The Laguna Beach City Council on Tuesday continued its hard-line stance against marijuana-related businesses, whether for medical or recreational purposes.
The council unanimously favored a proposed ordinance that would ban commercial cultivation, distribution and sales of recreational cannabis, which California legalized with passage of Proposition 64 last November.
The Adult Use of Marijuana Act allows cities to enact bans on marijuana businesses, though a person may grow up to six plants in a locked area inside a private residence for personal use, as long as the plants are not visible from a public place.
In that same election, Laguna voters rejected a ballot measure — Measure KK — that would have lifted the city’s current ban on medical marijuana dispensaries and allowed up to two dispensaries.
City officials have said allowing sales of recreational marijuana in the city could attract loitering, criminal activity and increased traffic — the same concerns raised last year regarding medical marijuana dispensaries.
Resident Mike Beanan urged the council to reconsider while extolling the medicinal benefits of marijuana for people with certain health conditions such as post-traumatic stress disorder.

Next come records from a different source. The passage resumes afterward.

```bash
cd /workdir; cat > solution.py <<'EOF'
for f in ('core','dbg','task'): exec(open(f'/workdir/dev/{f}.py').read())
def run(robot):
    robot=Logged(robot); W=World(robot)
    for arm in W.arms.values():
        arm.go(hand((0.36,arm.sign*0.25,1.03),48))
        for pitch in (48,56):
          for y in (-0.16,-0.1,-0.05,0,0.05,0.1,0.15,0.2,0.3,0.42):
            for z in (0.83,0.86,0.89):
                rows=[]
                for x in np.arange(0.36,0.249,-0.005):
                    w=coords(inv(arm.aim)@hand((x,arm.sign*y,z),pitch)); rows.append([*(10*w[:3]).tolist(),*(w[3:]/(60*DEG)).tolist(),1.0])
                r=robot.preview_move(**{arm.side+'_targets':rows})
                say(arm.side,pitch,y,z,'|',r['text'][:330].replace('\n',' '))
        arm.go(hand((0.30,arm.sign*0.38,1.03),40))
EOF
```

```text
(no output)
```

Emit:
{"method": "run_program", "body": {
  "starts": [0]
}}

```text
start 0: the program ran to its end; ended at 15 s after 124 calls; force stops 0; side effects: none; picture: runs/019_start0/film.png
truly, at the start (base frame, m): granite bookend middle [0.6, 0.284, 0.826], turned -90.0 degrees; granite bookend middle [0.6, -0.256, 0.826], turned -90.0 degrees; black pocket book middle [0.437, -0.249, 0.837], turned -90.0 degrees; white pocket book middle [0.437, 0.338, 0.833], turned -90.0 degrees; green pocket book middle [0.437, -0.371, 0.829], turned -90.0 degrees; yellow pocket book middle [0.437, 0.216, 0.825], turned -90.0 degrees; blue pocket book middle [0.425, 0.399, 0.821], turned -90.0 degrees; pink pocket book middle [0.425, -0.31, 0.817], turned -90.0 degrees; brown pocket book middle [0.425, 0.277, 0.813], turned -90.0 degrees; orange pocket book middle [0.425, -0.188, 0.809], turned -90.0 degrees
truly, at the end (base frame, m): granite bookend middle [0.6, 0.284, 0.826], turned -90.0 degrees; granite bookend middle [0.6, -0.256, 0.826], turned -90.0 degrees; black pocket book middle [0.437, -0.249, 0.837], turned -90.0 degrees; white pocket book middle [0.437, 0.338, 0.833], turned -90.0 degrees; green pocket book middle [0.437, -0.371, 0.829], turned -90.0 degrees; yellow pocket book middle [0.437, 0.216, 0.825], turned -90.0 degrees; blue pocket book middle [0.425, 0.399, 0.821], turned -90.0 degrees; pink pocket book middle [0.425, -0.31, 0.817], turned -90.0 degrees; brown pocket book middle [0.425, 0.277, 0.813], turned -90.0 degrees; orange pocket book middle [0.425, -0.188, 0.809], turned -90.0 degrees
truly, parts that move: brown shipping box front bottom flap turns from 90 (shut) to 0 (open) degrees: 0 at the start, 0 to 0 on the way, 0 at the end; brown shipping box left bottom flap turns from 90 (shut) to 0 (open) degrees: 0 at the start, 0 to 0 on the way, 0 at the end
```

He cited Proposition 215, known as the Compassionate Use Act, which voters passed in 1996. The law legalized medical marijuana in the state.
“The city is not showing compassion that goes with that law,” Beanan said in an interview following the council’s vote. “How would you like the police evaluating whether you need pain killers?”
Laguna Beach Police Chief Laura Farinella said the ordinance would not interfere with the Adult Use of Marijuana Act, which allows a person 21 years or older to buy marijuana and give it to someone 21 or older.
Costa Mesa also prohibits cultivation and retail sales of cannabis, though businesses that research, test, process and manufacture some medical marijuana products are allowed after voters in November approved Measure X.
Gov. Jerry Brown’s administration is proposing streamlined rules for medical and recreational pot, the Los Angeles Times reported earlier this month.
Laguna council members need to pass the ordinance on a second reading before it would take effect.